Société
22:54 7 novembre 2013 | mise à jour le: 7 novembre 2013 à 22:54 temps de lecture: 4 minutes

Simon Le Zèbre est né

La naissance de Simon s’est déroulée il y a 19 mois. «Simon est né dans le fracas en mars 2012. La détresse respiratoire à la naissance s’est transformée en code dans les haut-parleurs de l’étage, suivi en quelques secondes par le chariot de réanimation accompagné d’une demi-douzaine de personnes. Notre Simon qui n’a jamais fait les choses comme les autres n’allait certainement pas manquer son entrée en scène. Ce fut le début d’une belle aventure, effroyable pour les parents au départ», racontent Marie-Ève Pelletier et Martin Guilbert sur Facebook. Près d’un an et demi plus tard, une seconde naissance se produit. Le papa et la maman de Simon ont lancé récemment un Fonds Fondation Simon Le Zèbre.

Souffrant de difficultés respiratoires sévères, le bambin a été suivi de près par un médecin dès ses premiers jours. Avec le temps, les parents de Neufchâtel notent un retard dans son développement. À la suite d’un examen, le diagnostic est posé en novembre 2012. Simon est atteint du syndrome de Sotos étant caractérisé par une croissance physique excessive principalement lors des premières années de vie. La maladie rare affecte un enfant sur 14000. En général, les malades ont une large tête, un front proéminent, des mains ainsi que des pieds plus grands que la normale. Par exemple, le tour de tête de Simon a la taille de celui d’un enfant de sept ans.

Ils ont aussi un faible tonus musculaire, un retard de langage et parfois, une déficience intellectuelle. Des troubles de comportements peuvent apparaître et de l’épilepsie.
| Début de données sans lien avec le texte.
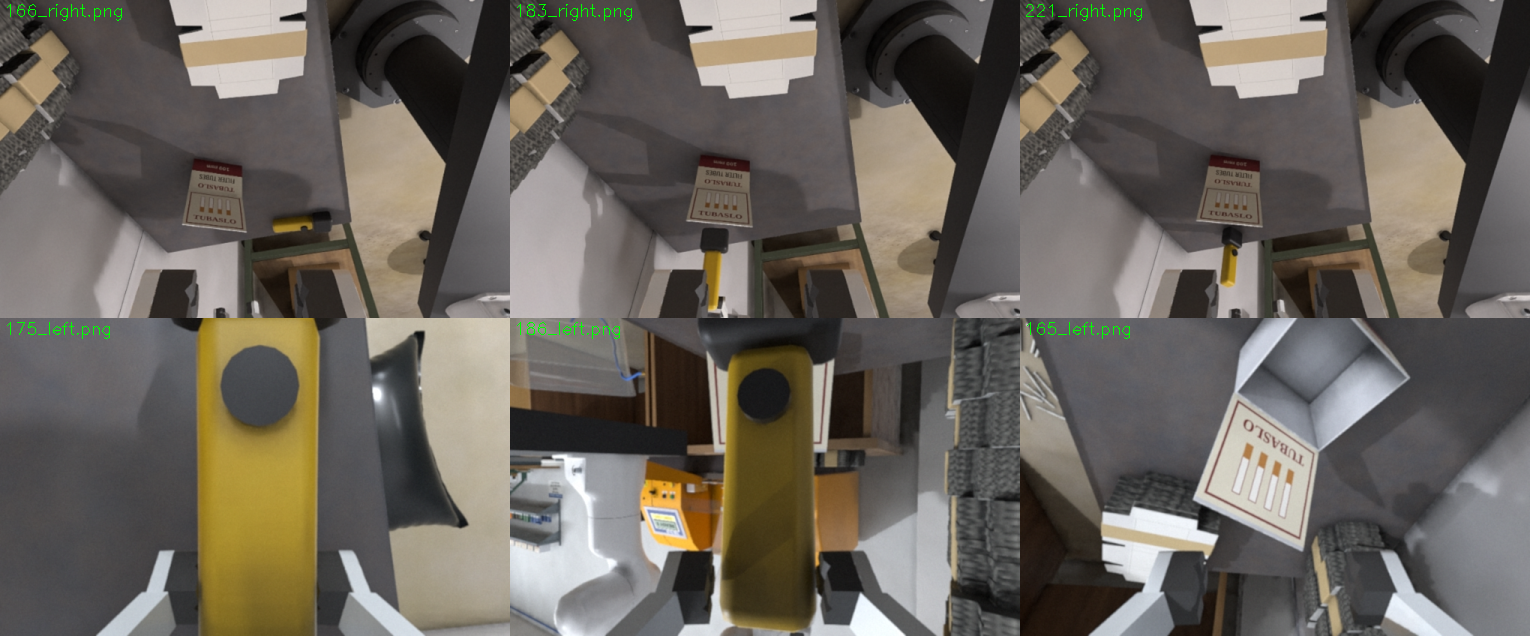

Avec l’âge, certains traits physiques diminuent, la croissance se stabilise tout comme le tonus musculaire. «Il existe des cas plus sévères que Simon, mais ça pourrait se complexifier», soutient M. Guilbert, propriétaire de pharmacies à Lebourgneuf et Charlesbourg.

Depuis un an, la famille Guilbert s’est rendue à 70 reprises à l’hôpital. Les rendez-vous s’enchaînent que ce soit en physiothérapie, de l’ergothérapie ou pour rencontrer un autre spécialiste. «Tout le côté environnemental est important dans le développement de l’enfant», fait valoir Marie-Ève Pelletier. Bien entouré de deux sœurs, Charlotte et Laurence, le petit garçon a une vie à la maison remplie de stimuli. Selon les parents, le diagnostic posé tôt a permis de prendre en charge rapidement Simon.

Fonds Fondation Simon Le Zèbre

«Grandir dans la différence» est le slogan choisi par Marie-Ève Pelletier et Martin Guilbert pour leur Fonds Fondation Simon Le Zèbre. Parce que leur fils est différent, ils ont rapidement goûté aux lourds regards. C’est pourquoi les principaux objectifs de l’œuvre sont de démystifier et faire connaître la maladie de Sotos, soutenir les organismes et les fondations ayant pour mission la recherche, mais également la diffusion d’information sur les maladies rares.

Un enfant atteint du syndrome de Sotos a certains de ses traits physiques anormaux. La vedette ambassadrice du fonds a été dessinée en fonction de cette distinction. Le Zèbre a été choisi puisqu’il est l’emblème des maladies rares. Lors de la conception du personnage, les deux fondateurs ont pris soin de donner une bouille sympathique à la bête rayée. «Ce n’est pas parce qu’on a une différence que l’on n’est pas gentil. Venez nous parler», lance Marie-Ève Pelletier.

Les deux initiateurs du fonds, sous l’égide de la Fondation communautaire du Grand Québec, ont aussi dans leur mire les services de pause parentale. «Dernièrement ce qui est venu nous chercher, ce sont les maisons de répit», mentionne Martin Guilbert. Il s’agit d’une direction que pourrait prendre une partie des sommes amassées afin d’aider ces lieux précieux pour les parents d’enfant malade épuisés.